ARCA biopharma, Inc. (Nasdaq: ABIO), a biopharmaceutical company developing genetically-targeted therapies for atrial fibrillation and other cardiovascular diseases, today announced results of analyses of atrial fibrillation and pharmacogenetic data from the BEST trial, a previously conducted Phase 3 heart failure trial involving Gencaro in 2,708 advanced heart failure patients. Pursuant to their analysis, researchers concluded that Gencaro substantially decreased the risk of new onset atrial fibrillation in a large moderate-to-severe heart failure population, with a risk reduction of 41%. Furthermore, the researchers concluded that patients with a specific genotype (homozygous arginine at beta-1 389) had a 74% risk reduction for new onset atrial fibrillation. Based on a DNA sub-study in the BEST trial, ARCA believes approximately 50% of U.S. population has this specific genotype.
The data were selected for oral presentation at the American Heart Association’s Scientific Sessions 2011, being held November 12-16, 2011 in Orlando, Florida. Dr. Ryan Aleong, Assistant Professor of Medicine, Cardiology, Director of Implanted Cardiac Device Clinic, University of Colorado Hospital, and Interim Director of Arrhythmia Services at Denver Health Medical Center, presented the abstract “Prevention of Atrial Fibrillation by Bucindolol is Completely Dependent on the Beta-1 389 Arg/Gly Adrenergic Receptor Polymorphism.”
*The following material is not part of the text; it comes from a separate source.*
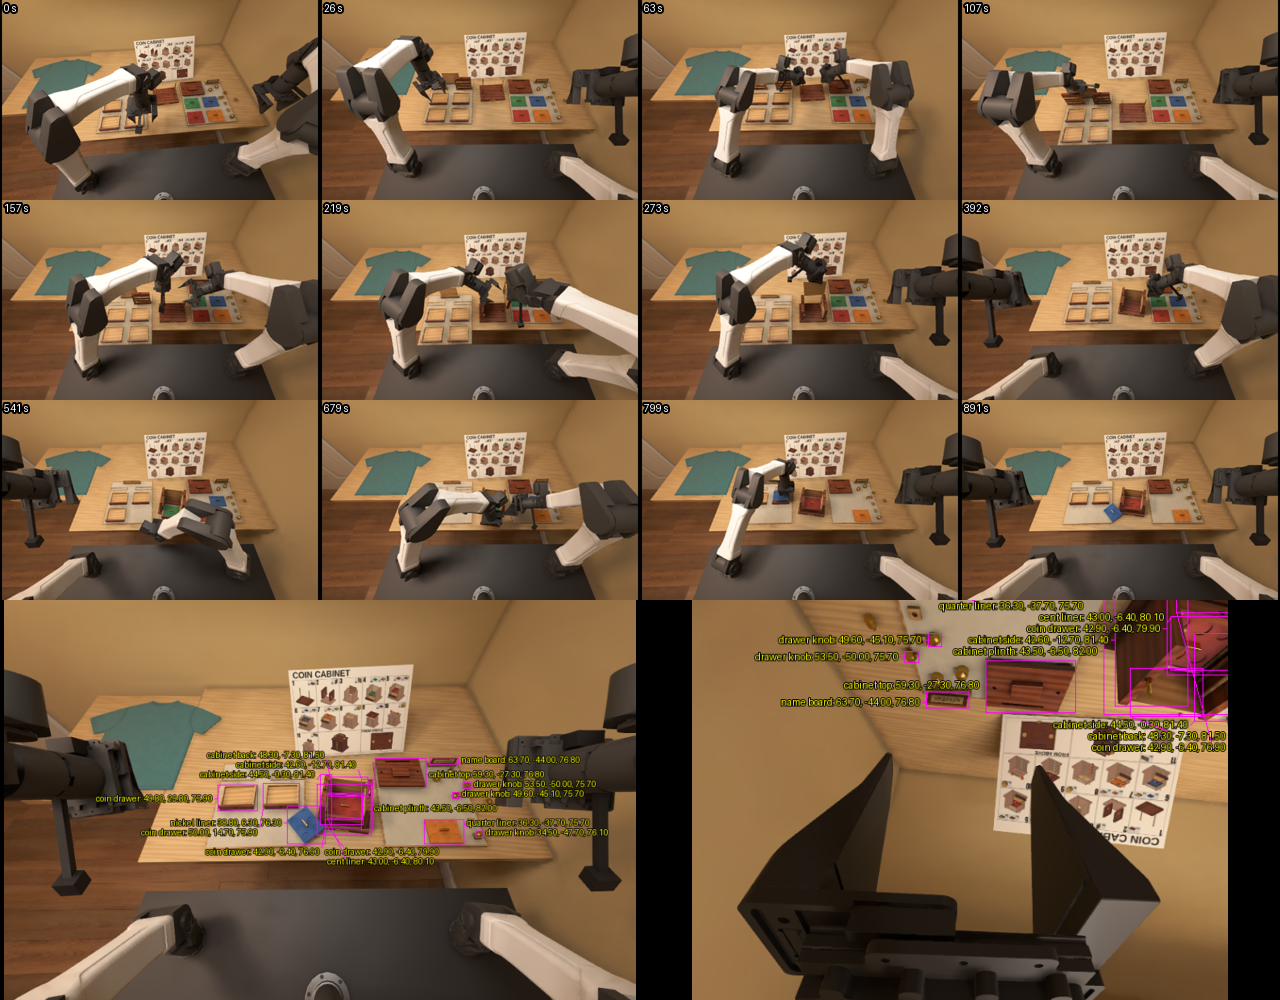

Data presented in the abstract included:Beta blockers have modest efficacy for the prevention of atrial fibrillation in chronic heart failure/reduced ejection fraction (HFREF) populations, with risk reductions on the order of 20-40%. The researchers assessed the ability of the beta-blocker/sympatholytic agent Gencaro to prevent atrial fibrillation in the BEST trial, identifying new onset atrial fibrillation from adverse event/serious adverse event (AE/SAE) case report forms as well as routinely measured electrocardiograms (ECGs) in patients not in atrial fibrillation on study entry, and constructing Kaplan Meier curves using Cox regression. In the entire 2,708 patient cohort there were 115/1190 (9.7%) new onset atrial fibrillation episodes in baseline sinus rhythm patients in the placebo group, and 75/1202 (6.2%) in the Gencaro group. The time to event hazard ratio (95% CIs) was 0.59 (0.44, 0.79), p = 0.0004. In the 1,040 patient DNA substudy based on 80 total events the hazard ratio was 0.57 (0.36, 0.90), p = 0.014) and the therapeutic effect was completely dependent on the beta-1 389 Arginine/Glycine polymorphism.